A special session on gender gathered civil society organizations, representation of indigenous peoples, youth and women's groups, to dialogue on the links between gender equality and better environmental stewardship as part of the Civil Society (CSO) Forum, traditionally held on the day preceding the first day of the Global Environment Facility’s (GEF) Council meeting.
In line with GEF’s increased ambition to address gender equality, the event served as an opportunity for the Council to hear from this diverse range of stakeholders about their current experiences addressing gender equality in environmental policies, programs and projects, and to consult on the role that civil society organizations can have in supporting gender-responsive projects and programs in GEF-7, the GEF’s new four-year investment cycle.
Women depend on and are direct users and stewards of natural resources, and in areas such as energy and food systems, women farm and produce most of the world’s food supply. Yet, they own less than 20% of the world’s land, lack equal rights to own land in more than 90 countries, and commonly face more barriers than men to access markets, capital, training, and technologies, and remain unrepresented in decision-making spheres at all levels. Women’s needs, roles, and leadership have historically been unrecognized and undervalued, and persistent social and economic inequalities between men and women hold back today’s prospects for sustainable development and sound environmental management.
The much-needed dialogue covered best practices and lessons learned on women’s role in promoting environmental sustainability, as well as challenges and opportunities available to connect global environmental impact and gender equality in GEF’s projects and programs. During the event the GEF Council heard stories from across the world about the role that CSOs play in supporting women’s participation in local and global environmental policy-making and natural resource management. The CSO representatives also talked about the importance of investing in capacity building of women, recognizing Indigenous women’s knowledge, and supporting women’s rights to land and control over natural resources.
To accentuate the importance of the gender dialogue, the newly produced video, “Investing in Women is Good for the Environment”, served as a perfect illustration of the lessons, statements and takeaways offered by the event. The video highlights GEF projects, including GEF-SGP and other UNDP-supported initiatives, that are promoting women's rights, participation and leadership in natural resource management.

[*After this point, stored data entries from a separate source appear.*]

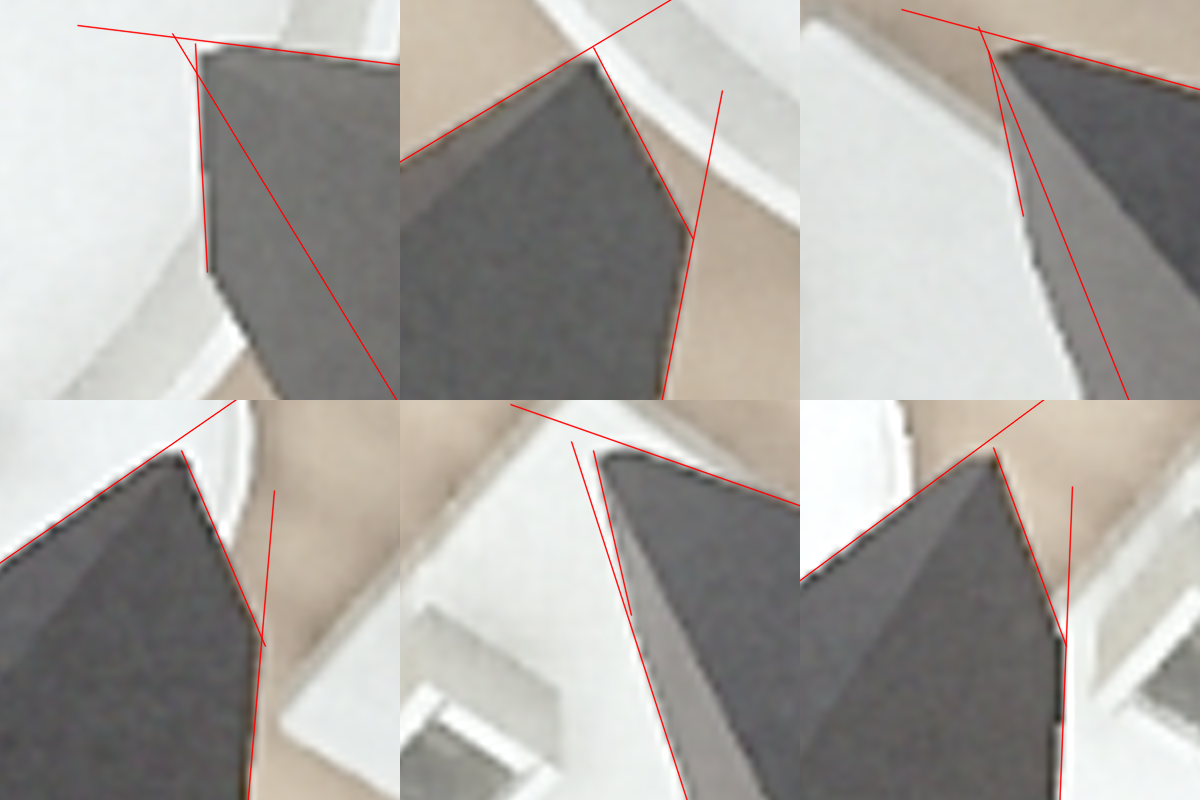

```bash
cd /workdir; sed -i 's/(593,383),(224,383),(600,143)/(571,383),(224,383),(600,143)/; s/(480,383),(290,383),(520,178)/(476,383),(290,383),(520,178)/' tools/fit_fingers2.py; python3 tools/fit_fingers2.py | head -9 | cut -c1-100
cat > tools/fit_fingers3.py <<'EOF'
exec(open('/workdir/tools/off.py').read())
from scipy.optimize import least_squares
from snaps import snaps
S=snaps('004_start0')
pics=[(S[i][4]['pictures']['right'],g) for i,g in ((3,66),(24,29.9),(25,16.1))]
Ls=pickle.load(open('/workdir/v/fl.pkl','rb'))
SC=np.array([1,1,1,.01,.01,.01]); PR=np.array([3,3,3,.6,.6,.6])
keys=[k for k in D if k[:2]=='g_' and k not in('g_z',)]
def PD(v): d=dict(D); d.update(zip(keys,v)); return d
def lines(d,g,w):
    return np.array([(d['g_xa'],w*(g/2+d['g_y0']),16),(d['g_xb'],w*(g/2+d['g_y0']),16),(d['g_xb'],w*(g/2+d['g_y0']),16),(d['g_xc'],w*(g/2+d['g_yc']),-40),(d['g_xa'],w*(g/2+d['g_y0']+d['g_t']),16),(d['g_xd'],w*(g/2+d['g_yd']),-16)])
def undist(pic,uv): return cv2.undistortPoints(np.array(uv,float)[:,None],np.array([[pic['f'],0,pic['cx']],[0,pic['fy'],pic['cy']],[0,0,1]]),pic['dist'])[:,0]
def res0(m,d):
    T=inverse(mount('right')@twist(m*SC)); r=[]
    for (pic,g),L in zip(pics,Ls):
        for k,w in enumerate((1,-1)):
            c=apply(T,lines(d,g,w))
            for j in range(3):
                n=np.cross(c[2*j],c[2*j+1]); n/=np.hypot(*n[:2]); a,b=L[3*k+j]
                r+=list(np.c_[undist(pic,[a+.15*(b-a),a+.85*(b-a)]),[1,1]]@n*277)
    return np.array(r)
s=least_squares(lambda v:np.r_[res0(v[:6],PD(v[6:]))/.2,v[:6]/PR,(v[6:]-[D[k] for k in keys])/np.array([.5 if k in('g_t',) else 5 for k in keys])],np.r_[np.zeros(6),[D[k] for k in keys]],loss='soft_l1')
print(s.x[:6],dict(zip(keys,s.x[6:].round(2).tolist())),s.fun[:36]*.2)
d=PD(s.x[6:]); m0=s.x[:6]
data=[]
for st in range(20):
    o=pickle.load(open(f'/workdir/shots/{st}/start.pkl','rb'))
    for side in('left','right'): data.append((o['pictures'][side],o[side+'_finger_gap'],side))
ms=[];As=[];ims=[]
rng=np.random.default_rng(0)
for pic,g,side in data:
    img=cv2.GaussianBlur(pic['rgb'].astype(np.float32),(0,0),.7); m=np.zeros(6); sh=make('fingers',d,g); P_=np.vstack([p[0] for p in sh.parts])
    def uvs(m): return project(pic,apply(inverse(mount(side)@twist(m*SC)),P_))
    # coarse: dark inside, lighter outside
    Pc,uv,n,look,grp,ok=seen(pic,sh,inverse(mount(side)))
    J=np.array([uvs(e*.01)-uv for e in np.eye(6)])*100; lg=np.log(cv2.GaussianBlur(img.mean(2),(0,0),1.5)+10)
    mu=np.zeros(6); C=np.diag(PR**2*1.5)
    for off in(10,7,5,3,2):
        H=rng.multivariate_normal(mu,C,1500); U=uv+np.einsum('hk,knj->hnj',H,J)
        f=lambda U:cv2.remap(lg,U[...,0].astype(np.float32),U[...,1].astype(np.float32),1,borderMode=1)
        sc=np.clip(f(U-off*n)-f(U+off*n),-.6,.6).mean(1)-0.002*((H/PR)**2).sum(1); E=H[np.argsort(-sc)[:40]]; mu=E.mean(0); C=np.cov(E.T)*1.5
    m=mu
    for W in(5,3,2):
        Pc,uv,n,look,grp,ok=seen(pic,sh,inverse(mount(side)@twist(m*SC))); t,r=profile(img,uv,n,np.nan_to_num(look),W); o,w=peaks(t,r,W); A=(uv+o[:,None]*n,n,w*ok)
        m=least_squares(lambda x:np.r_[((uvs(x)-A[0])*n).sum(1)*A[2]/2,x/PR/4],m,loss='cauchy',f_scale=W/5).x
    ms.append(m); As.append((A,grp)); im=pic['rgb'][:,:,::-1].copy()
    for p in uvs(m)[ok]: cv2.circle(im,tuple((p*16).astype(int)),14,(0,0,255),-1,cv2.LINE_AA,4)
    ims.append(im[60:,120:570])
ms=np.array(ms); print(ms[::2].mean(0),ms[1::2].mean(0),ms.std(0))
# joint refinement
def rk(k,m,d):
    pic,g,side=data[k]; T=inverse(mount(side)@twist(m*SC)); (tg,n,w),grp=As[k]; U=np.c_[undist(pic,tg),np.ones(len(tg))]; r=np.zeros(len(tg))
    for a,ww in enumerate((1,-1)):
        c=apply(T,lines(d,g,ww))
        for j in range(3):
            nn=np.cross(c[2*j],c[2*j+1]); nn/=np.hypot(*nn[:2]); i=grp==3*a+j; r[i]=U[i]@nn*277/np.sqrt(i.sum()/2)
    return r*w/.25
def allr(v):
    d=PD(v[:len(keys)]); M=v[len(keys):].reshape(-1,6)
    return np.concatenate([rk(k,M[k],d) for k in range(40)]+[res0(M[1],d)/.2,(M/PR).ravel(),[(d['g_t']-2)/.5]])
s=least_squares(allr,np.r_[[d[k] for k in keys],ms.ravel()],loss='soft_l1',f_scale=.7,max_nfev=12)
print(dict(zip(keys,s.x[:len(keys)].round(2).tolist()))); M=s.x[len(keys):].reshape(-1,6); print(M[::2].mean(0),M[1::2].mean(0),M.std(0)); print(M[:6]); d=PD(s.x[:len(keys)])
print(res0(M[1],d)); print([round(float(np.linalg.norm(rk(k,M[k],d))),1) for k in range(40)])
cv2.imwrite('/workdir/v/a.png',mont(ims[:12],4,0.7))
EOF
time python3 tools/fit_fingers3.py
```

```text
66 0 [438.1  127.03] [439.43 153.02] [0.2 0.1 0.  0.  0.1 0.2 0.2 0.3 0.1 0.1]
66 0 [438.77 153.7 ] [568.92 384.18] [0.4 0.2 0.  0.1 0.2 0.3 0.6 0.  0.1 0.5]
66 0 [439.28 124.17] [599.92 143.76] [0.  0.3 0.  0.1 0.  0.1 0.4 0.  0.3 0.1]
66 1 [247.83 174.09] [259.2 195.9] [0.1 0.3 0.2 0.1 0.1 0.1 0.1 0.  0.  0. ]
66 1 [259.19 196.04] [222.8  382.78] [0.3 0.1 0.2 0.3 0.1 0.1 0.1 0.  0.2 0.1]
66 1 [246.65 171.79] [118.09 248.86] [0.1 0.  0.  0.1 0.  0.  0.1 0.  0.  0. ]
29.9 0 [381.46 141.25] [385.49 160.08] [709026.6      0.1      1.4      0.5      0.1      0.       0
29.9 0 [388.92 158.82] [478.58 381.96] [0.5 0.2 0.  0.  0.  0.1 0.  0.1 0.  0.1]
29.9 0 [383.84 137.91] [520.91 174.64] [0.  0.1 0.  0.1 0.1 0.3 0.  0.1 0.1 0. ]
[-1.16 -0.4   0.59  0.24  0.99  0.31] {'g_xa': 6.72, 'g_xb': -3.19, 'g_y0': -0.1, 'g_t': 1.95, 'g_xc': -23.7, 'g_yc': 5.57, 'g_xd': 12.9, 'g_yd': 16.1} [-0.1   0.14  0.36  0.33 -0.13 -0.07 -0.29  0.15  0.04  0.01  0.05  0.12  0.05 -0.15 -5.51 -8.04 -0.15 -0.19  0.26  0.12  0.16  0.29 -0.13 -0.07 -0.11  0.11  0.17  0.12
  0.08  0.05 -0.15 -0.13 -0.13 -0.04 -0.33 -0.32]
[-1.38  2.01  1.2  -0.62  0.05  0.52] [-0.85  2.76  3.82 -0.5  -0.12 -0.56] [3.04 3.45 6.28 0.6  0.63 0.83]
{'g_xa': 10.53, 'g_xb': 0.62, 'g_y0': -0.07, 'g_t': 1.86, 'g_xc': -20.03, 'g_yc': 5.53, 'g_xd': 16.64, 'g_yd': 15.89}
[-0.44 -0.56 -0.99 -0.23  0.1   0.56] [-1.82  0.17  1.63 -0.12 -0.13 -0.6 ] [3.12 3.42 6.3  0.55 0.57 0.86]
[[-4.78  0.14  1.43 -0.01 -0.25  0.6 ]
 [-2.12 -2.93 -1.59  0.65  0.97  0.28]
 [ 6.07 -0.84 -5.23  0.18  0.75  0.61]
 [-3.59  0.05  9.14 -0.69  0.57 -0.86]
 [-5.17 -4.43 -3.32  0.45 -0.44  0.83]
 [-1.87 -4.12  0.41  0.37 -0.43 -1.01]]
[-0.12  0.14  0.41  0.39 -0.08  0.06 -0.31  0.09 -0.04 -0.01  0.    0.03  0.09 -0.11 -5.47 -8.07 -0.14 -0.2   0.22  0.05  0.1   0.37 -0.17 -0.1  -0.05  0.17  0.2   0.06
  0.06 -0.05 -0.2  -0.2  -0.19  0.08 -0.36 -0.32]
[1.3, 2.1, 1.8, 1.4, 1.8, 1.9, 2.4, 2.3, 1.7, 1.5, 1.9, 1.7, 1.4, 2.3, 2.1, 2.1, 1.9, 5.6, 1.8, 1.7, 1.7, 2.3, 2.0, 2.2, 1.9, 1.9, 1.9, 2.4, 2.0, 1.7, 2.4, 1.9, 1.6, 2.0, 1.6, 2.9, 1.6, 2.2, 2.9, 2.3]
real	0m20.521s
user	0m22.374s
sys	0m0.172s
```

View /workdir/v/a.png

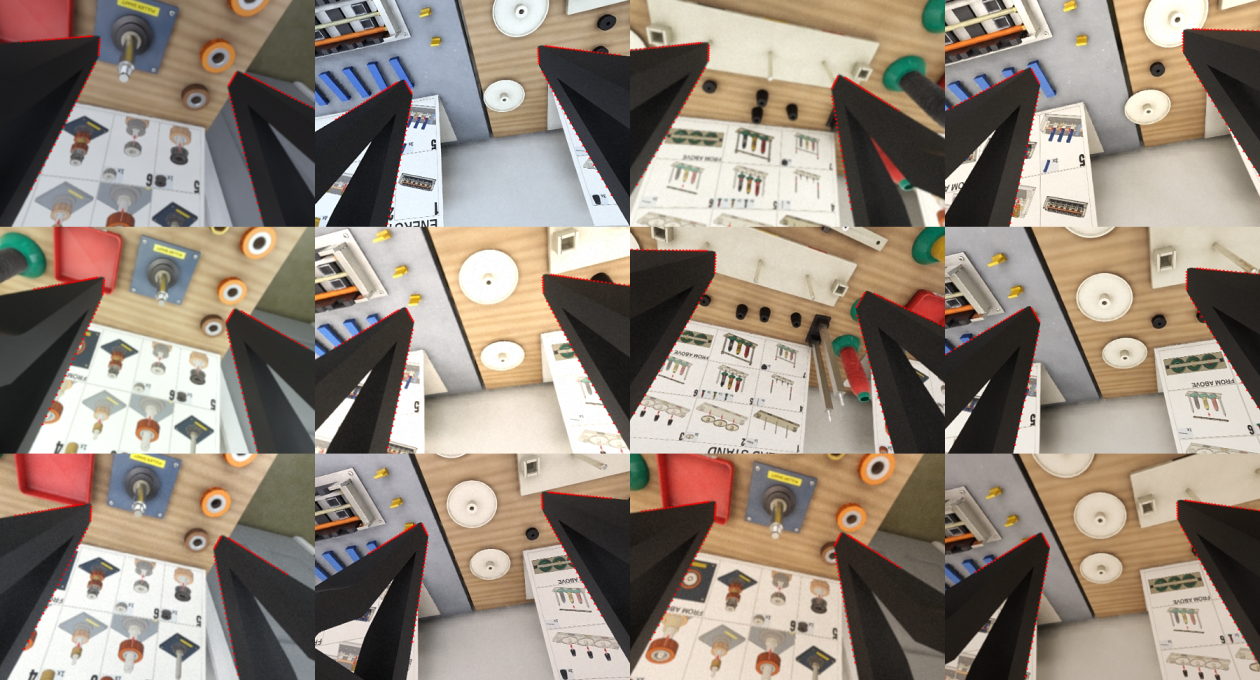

The updated GEF Guidance on Gender Equality as well as GEF’s new Gender e-learning course were also presented at the event. The e-course is the result of an initiative led by the Global Environment Facility and the GEF Small Grants Programme (SGP) in collaboration with the GEF Gender Partnership and UNITAR, involving International Union for Conservation of Nature (IUCN), UN Women, UNDP, UN Environment, and the Secretariats of the Multilateral Environmental Agreements that the GEF serves, including the Convention on Biological Diversity, the United Nations Framework Convention on Climate Change, the United Nations Convention to Combat Desertification, and the Basel, Rotterdam and Stockholm Conventions, among others.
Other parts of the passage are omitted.